2015-2016 IG Finding F:
The Department lacks written policies and procedures that govern the stewardship of the Loan Portfolio.

Current Status:
In July 2017, the Department drafted its first Loan Policy Manual, which has been reviewed by an external 3rd party and has now been updated and finalized.

A complementary Loan Procedures Manual is in the process of being finalized.

Both the Loan Policy Manual and Loan Procedures Manual will be fully implemented with Economic Development staff by the end of October 2018; each Economic Development staff member will be required to affirm that he or she has reviewed and understands its mandates.

2015-2016 IG Finding G:
Department of Development had not consistently recorded loans into Portfol and insufficient Portfol servicing protocols were in place.

Current Status:
All loans have been entered Portfol. Entering data into Portfol is now a performance requirement as a matter of policy, outlined in the Department’s new Policy Manual. All Economic Development staff have received Portfol training and semi-annual training is now a requirement for all Portfol users. Security protocols have now been established and are the responsibility of the Loan Portfolio Manager to enforce. These protocols define and limit who has access to change or alter information in Portfol.

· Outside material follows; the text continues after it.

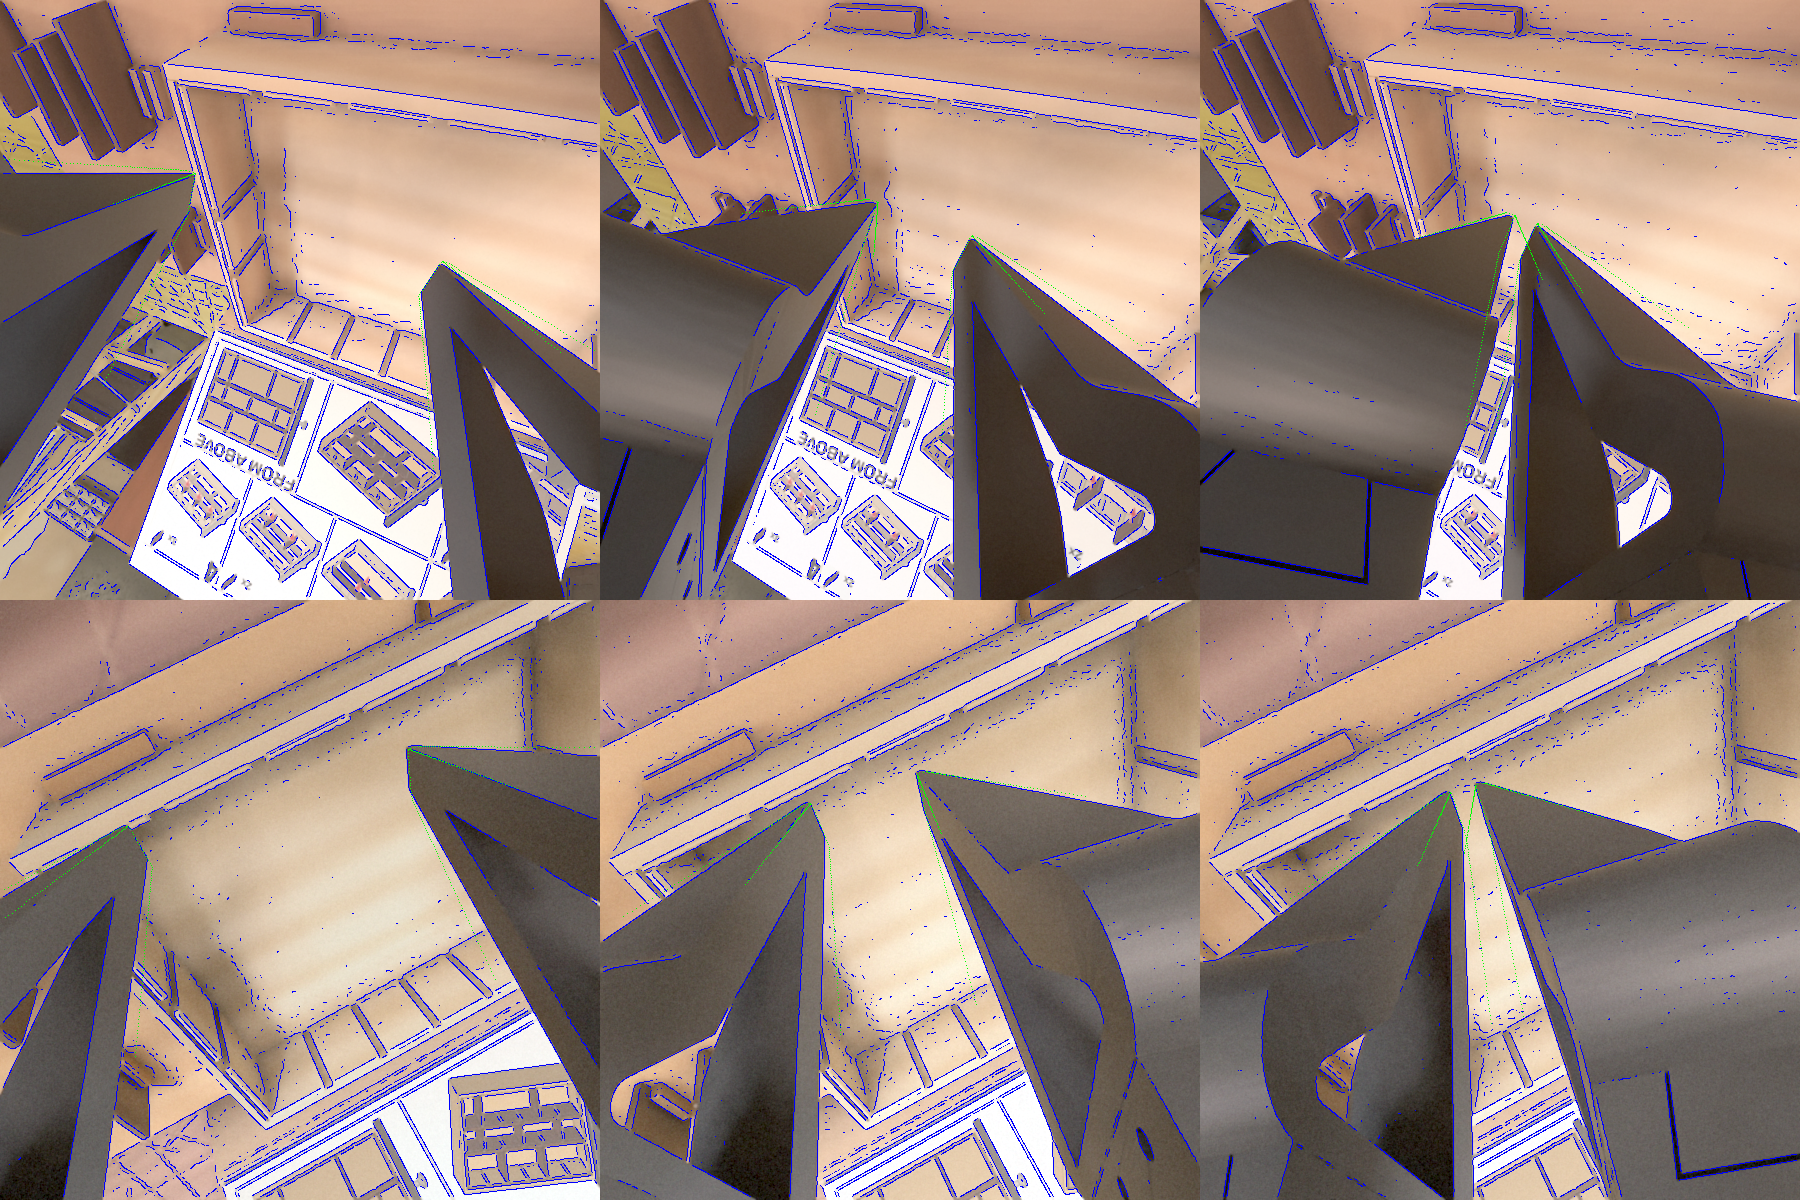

Credit for the progress made to date goes to:
  1. The leadership, support and engagement of the County Executive and his staff.
  2. Our partnership with the Inspector General’s office. Their reports and critique have put the County in a much stronger position, regarding managing and collecting monies owed to the County.
  3. Most importantly, the effort of the staff of the Department of Development, all of whom have contributed to the material improvement of the Portfolio. Special thanks go to the Loan Portfolio Management Team:

    Bryan Edwards, Loan Portfolio Manager
    Sona Lahoti, Assistant Loan Portfolio Manager
    Greg Huth, Deputy Chief Economic Development
    The Department’s Fiscal Team, working with OBM

    This team, working with me on a weekly/daily basis, has put the Department in a position to issue this report with confidence.
  4. The Economic Development Improvement Team, comprised of County employees from various departments, set the foundation early on for our progress by locating loans from various sources, organizing documents and scanning them into Portfol to provide an initial baseline for review and further forensic action.
  5. The County Council Economic Development Committee and County Council Staff for their partnership and support.